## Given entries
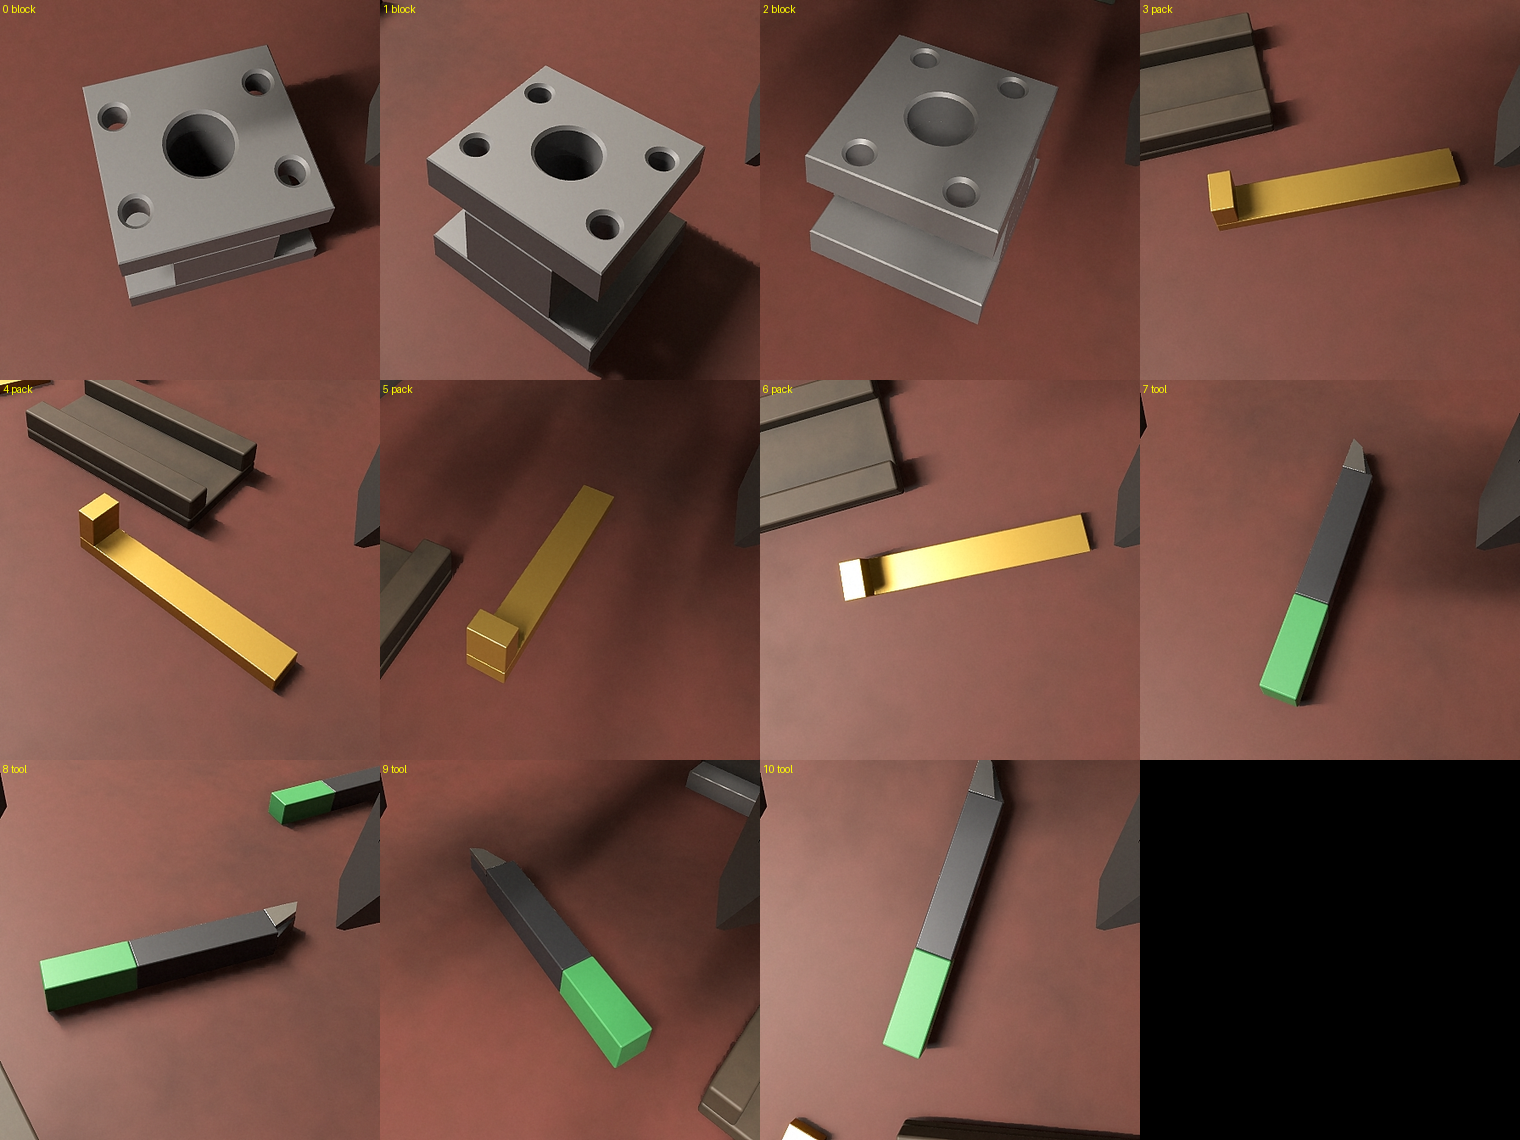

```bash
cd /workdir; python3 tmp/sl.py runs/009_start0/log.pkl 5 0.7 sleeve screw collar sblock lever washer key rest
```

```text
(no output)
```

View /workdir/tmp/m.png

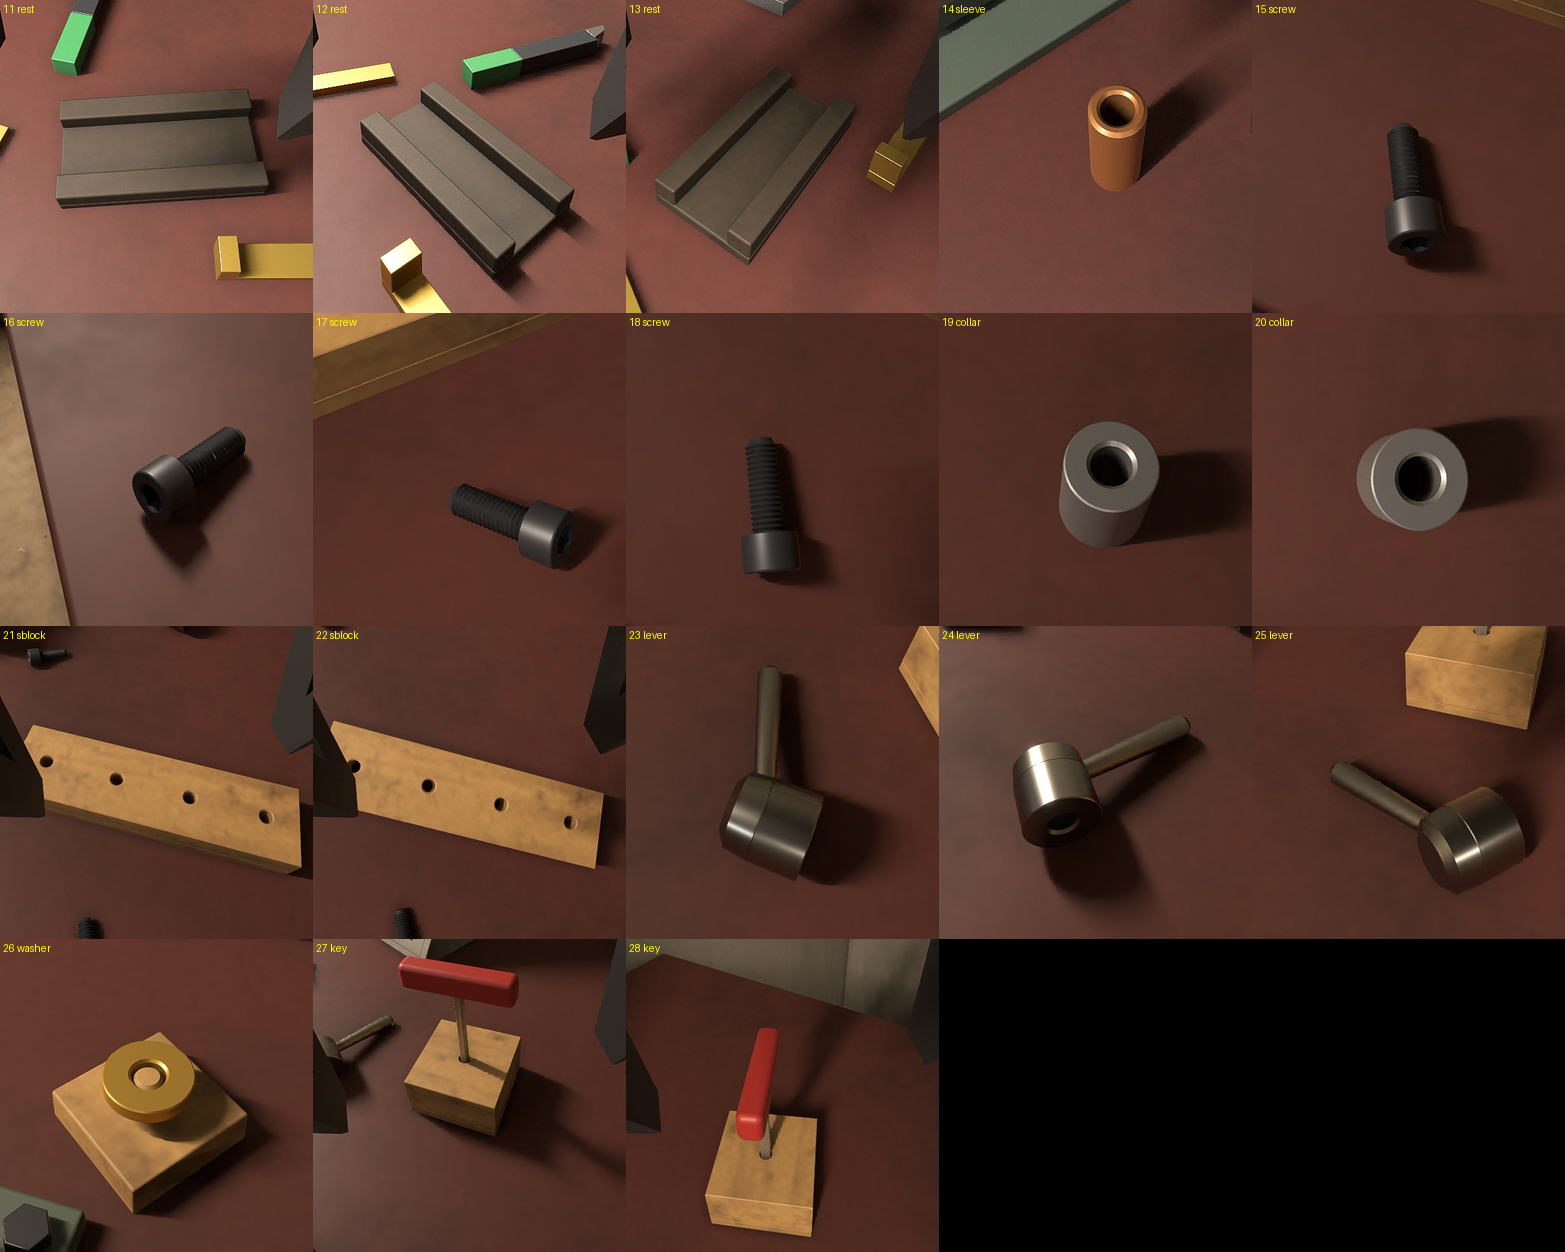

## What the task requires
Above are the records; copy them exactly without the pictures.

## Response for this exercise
```bash
cd /workdir; python3 tmp/sl.py runs/009_start0/log.pkl 5 0.7 sleeve screw collar sblock lever washer key rest
```

```text
(no output)
```

View /workdir/tmp/m.png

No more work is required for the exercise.